Weekly Tips to Help You Write,

Publish & Promote Your Work 

WRITING YOUR MEMOIR IS NOT DAUNTING

ONCE YOU’VE COMPLETED THE PREPARATION 

      The problem most beginning authors face is that wanting to write your memoir, even just thinking about it, is easy. But when the proverbial “push comes to shove” and you face a blank computer screen, the task can become daunting. It won’t, if you followed the preparatory steps I listed in last week’s Charlies Choice column. 

      That means you devoted an undistracted hour a day for one week to jostle your memories of people and events you experienced in past years. You also determined your target audience and completed the appropriate initial research. (Undoubtedly more will be necessary as you compose the chapters of your book.) So now you are well prepared to begin. 

Starting Out 

      I trust that you have already decided how you are going to frame your story. Will it be an autobiography, recounting events that begin with your birth—certainly a momentous occasion—and continue on through childhood, adolescence and into your adult years? Or you may have chosen to highlight a significant event and show how it has colored your life ever since it occurred. Possibly you have selected a specific theme that seems to dominate your life, popping up again and again as you review your history while completing the initial preparatory exercises I have urged to do. 

      Now it is up to you to sort out all of the flashes of the past that have crossed your mind. Review any notes you have taken following each of those daily sessions. Juggle them until they make sense, and then place them into a logical sequence. 

      Try this excellent way to organize your memoir and at the same time create an easy transition to writing the final book. Take the first incident that comes to mind from your memory session. Sit down at the computer and begin writing about it. When finished, determine what additional information you need or whether it is necessary to fact check what you have written. 

      Don’t be overly concerned about style; concentrate on content for somewhere between six or a dozen or more pages. The length depends on what you require to enrich your vignette. Try, however, to write it as you would a story by giving it a sensible starting point and an ending. Do the same for every event or person who has had an impact on your life.   

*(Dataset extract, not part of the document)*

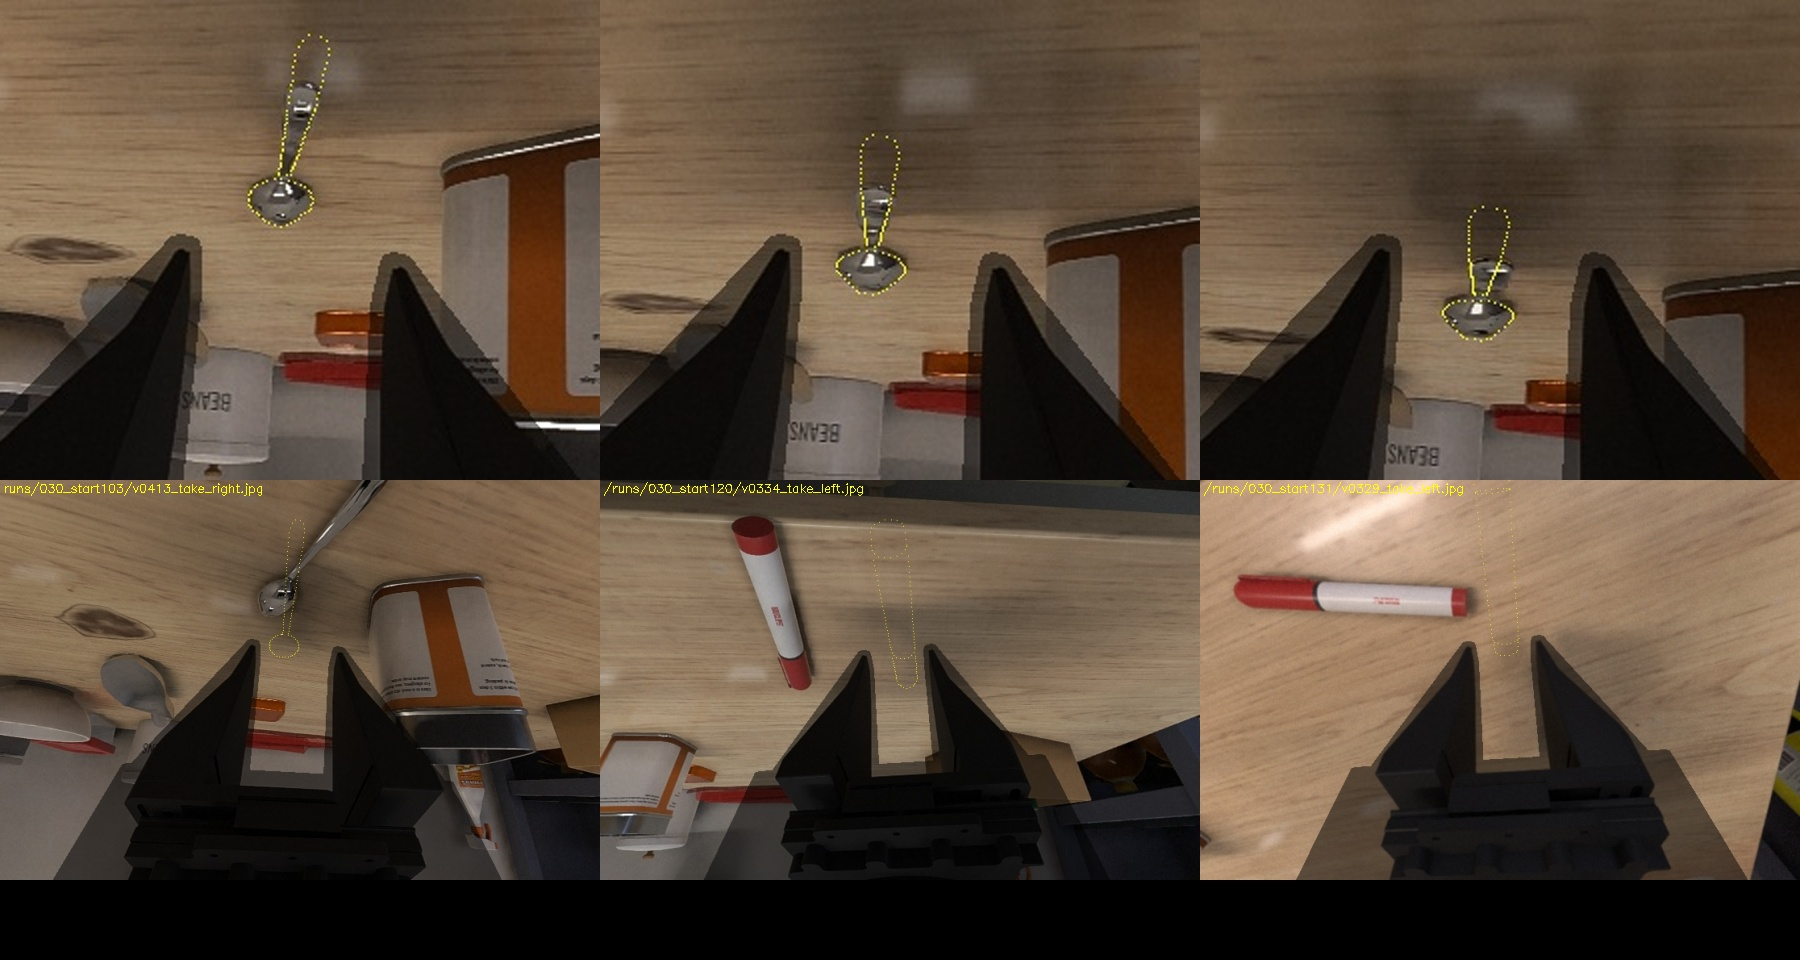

      Place each vignette in a master folder. (Hint - make sure you place both a one-word name for the short piece and a page number on every page. You would be amazed at how quickly they can become jumbled.) When you have exhausted every memory and completed any supplemental research or interview to make the vignettes meaningful and accurate, lay them all out and begin to assemble them into a logical sequence so that they hang together to tell the full story you hoped to relate. 

Time to Polish 

      Think of those individual pieces as the raw material of your story. They will have to be locked together by bridges from one to another. You will also fine tune your writing at this point. However, by following this routine, you are long past the point of starting to write the book. It is substantially written when you have completed the vignettes.  

      You have side-stepped the trauma of embarking on a full-length book that often terrorizes a beginning author. Now your challenge is to determine how best to paste these individual chunks of your tale into one longer story that flows smoothly. That task is a good deal easier than beginning with nothing more than a basic outline. So whether you required several months or a year or more to craft those vignettes, the time was very well spent.     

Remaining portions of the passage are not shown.